Chucks

Hand crocheted Converse black and white baby shoes made by Caroline Wise

Somebody had a baby and it wasn’t us. The lucky recipient of the stork’s efforts works with Caroline and to celebrate James’ new son and his entry into this life Caroline felt a brand new pair of hand-crocheted Converse Chucks was a fitting gift. James loved the shoes commenting he’d now have to hunt down a baby-size Ramones T-shirt to round out a perfect ensemble. A couple of years ago Caroline knitted a purple and white baby sweater with an OM on the front for a Hindu friend who had just had a daughter. Too bad we don’t know any strippers, my wife could knit up some pasties and a latex mini skirt. She’s threatened that as I grow older she’ll be knitting me woolen Depends adult diapers – the joy I have to look forward to.

Into The Jar

Canned pasta sauce and tomato juice made from tomatoes grown by Tonopah Rob

Start with one-hundred twenty-five pounds of tomatoes and get busy. Over the previous two weeks, I boiled, sautéed, milled, chopped, and canned fifty-four quarts of tomatoey stuff. From roasted pepper tomato sauce to basil garlic marinara. I made V8-style tomato juice, too. And now after all of this work, all of the humidity from pressure canning the jars, all of the onions, carrots, bell peppers, garlic, basil, celery, and dirty pots and pans, I am finished with tomatoes for the year. This horde will last Caroline and me about two years. As winter rolls around we’ll still be enjoying the fresh tomato flavor of summer courtesy of Tonopah Rob’s Vegetable Farm.

Into The Freezer

Freezer bag loaded with green beans, carrots, peppers, onion, and garlic after blanching ready to be frozen

Since June 15th, thirty-five pounds of beans have been picked from my twelve-by-fourteen plot out at Tonopah Rob’s Vegetable Farm. A few days ago Rob gave me a small rough-neck of carrots, I thought I could put them to good use, it didn’t even look like it was that much anyway. Turns out there were fifty-one pounds of carrots in there. Add to that my seven and a half pounds of garlic I have hanging up in my closet that was picked on June 2nd and you know I needed to hurry up and do something with them quickly accumulating food. Up until this past week, we were able to eat our way through the smaller harvests but with a few pounds of beans still in the fridge and the almost fourteen pounds I picked yesterday, it was time to get busy.
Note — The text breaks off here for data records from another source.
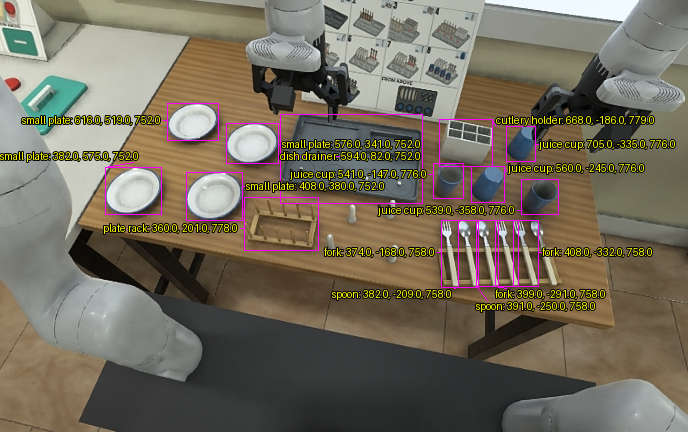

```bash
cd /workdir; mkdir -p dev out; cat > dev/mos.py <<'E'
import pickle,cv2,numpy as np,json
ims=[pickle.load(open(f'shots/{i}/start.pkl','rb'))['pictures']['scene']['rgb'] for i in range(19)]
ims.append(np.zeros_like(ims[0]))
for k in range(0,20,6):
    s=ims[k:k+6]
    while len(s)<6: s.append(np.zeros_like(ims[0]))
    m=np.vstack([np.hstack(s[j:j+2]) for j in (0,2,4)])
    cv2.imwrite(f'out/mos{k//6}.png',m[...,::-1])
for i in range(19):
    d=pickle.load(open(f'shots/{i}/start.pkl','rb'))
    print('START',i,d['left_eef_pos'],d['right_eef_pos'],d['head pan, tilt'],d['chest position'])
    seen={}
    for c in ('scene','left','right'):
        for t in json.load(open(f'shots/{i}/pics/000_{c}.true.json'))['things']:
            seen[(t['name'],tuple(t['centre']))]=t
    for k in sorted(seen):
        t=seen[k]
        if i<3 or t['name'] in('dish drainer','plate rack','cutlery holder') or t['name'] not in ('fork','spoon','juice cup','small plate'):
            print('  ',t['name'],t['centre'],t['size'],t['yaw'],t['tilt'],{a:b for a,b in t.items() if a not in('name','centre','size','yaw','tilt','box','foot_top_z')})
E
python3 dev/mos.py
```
I busted out the really large pot and got to boiling water. With the sink full of ice water I was soon blanching the beans and carrots. Into quart size freezer bags I stuffed beans and carrots and then added some fresh sliced garlic, quartered red onions, and chopped green peppers. For the next six months, Caroline and I will have a steady supply of mixed veggies ready for the steamer.